Выбрать главу

Пока директор откусывала нитку и продевала ее сквозь ушко простой костяной иголки, Алексий думал; потом сказал:

- Признайтесь, вы всегда торгуетесь с истиной? Когда вам встречается какой-нибудь факт, ясный, простой и прямой факт, вы всегда пытаетесь сбить цену, уговорить его пойти на уступки?

Ньесса подняла голову и улыбнулась.

- Всегда. В Городе, когда я впервые попала туда, бытовала поговорка: истина - это то, что правильно для тебя, когда ты можешь позволить себе свежую рыбу семь раз в неделю. Так вот, - продолжала она, глядя на свое рукоделие, - теперь я могу позволить себе все, что пожелаю, в том числе и такое, чего даже не в силах вообразить. Истина - это то, что для меня правильно, а все остальное - предмет торга.

Алексий рассмеялся.

- Давненько я не слышал ее. Только мы говорили, истина - то, что для тебя правильно, когда сидишь в первых трех рядах.

- В Капитуле, - перебила Ньесса, - что означает, ты достиг четвертой степени или выше. Я это ненавидела. - Их глаза встретились, и Алексий увидел в них огонь, которого прежде не замечал. - Знаете, я ненавидела Фонд. Потому что они возомнили себя лучше всех благодаря своим знаниям, А они не знали ничего. Да, в Городе было полно людей, которые обладали знаниями, полезными знаниями: как делать механизмы, как извлекать селитру из мочи, как лечить зубную боль, не удаляя зуба, как изготавливать чистое цветное стекло, как делить столбиком. Назовите все что угодно, и где-нибудь в Перимадее отыскался бы человек, который умеет это делать и которого знают и уважают за его умение и мудрость.

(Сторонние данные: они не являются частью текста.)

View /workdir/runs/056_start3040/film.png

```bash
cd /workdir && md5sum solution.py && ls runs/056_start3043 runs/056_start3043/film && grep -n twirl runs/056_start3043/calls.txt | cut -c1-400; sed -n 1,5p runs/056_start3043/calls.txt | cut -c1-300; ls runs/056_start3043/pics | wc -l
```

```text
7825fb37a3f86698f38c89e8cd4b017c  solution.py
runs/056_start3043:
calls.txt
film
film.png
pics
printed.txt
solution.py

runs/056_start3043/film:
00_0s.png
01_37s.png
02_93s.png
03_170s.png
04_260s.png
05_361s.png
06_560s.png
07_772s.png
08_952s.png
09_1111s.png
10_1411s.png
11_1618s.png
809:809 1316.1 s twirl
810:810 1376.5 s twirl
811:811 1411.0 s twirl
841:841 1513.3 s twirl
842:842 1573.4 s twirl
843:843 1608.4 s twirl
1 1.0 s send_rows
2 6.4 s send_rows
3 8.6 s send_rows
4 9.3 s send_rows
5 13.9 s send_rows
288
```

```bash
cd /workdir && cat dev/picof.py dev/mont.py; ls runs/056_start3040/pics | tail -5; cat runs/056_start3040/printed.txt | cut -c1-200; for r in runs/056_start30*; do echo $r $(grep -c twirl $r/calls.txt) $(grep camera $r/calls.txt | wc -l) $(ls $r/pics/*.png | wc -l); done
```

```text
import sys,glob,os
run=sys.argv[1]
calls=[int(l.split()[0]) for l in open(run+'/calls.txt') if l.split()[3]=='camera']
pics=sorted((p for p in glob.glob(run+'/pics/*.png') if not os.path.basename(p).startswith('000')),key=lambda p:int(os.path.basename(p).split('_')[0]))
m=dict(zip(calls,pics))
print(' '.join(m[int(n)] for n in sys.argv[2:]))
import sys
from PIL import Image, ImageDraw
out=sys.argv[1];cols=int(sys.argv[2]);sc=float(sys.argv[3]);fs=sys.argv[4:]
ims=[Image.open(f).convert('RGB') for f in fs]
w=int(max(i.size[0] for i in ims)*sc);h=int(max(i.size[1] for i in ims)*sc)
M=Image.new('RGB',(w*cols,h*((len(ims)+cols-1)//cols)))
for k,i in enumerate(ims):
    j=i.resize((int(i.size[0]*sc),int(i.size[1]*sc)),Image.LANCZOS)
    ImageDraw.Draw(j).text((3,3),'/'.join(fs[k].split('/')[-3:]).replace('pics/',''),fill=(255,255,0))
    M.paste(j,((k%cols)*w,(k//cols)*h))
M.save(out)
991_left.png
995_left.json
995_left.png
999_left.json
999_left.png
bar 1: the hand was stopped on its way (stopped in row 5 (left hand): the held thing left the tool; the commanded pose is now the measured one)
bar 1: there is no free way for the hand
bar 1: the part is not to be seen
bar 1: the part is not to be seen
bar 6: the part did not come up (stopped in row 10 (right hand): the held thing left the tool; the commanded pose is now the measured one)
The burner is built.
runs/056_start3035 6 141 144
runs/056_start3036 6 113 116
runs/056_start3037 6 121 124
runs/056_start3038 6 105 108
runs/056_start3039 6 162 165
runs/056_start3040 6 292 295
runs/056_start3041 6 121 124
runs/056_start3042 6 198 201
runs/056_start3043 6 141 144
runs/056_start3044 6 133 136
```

А Фонд не мог вытащить затычку из глиняной бутылки без помощи руководства, трех комментариев к нему и чертежа. Позвольте сказать вам вот что, патриарх Алексий. Я знаю о волшебстве больше, чем вы когда-либо узнаете, даже если станете в два раза старше, чем сейчас. Но я научилась этому не в Перимадее и не здесь, и вы не научитесь, если не будете делать то, о чем я прошу, как бы вы ни старались и ни пытались втянуть меня в препирательства, просто чтобы продемонстрировать свой скептицизм. - Она фыркнула и потерла нос тыльной стороной руки. - Впрочем, это был хороший ход. Вы - единственный ученый, который мог бы зарабатывать себе на жизнь по ярмаркам.

Алексий кивнул, принимая комплимент, и удивился: сколько во всем этом настоящего, а сколько - просто торговля? Эта женщина может быть кем угодно, вообще кем угодно, только чтобы выторговать более выгодные условия. Вот сейчас она мучительно сшивает кусочки материала, чтобы сделать лоскутное одеяло; она стала простой, практичной и деловой крестьянкой, чтобы деморализовать меня, ученого-белоручку из Города. Завтра она будет директором Банка, объясняя делегации фермеров, почему повысились проценты по закладным, а на следующий день кем-нибудь еще; и все это она, и она - все они, и никто из них не настоящий. Между тем мы сидим тут уже битый час с лишним, а я еще даже не начал делать то, что она сказала, а у нее такой плотный график. Очень неплохо для старого книжного червя.

- А вы единственный знакомый мне банкир, который способен процитировать три гипотезы Акадиуса в одном предложении, - ответил он. - Хотя "метафизически усиленная невербальная коммуникация" все-таки слишком большое упрощение второй книги "Аксиом", вам не кажется?

Ньесса пожала плечами, не отрываясь от работы.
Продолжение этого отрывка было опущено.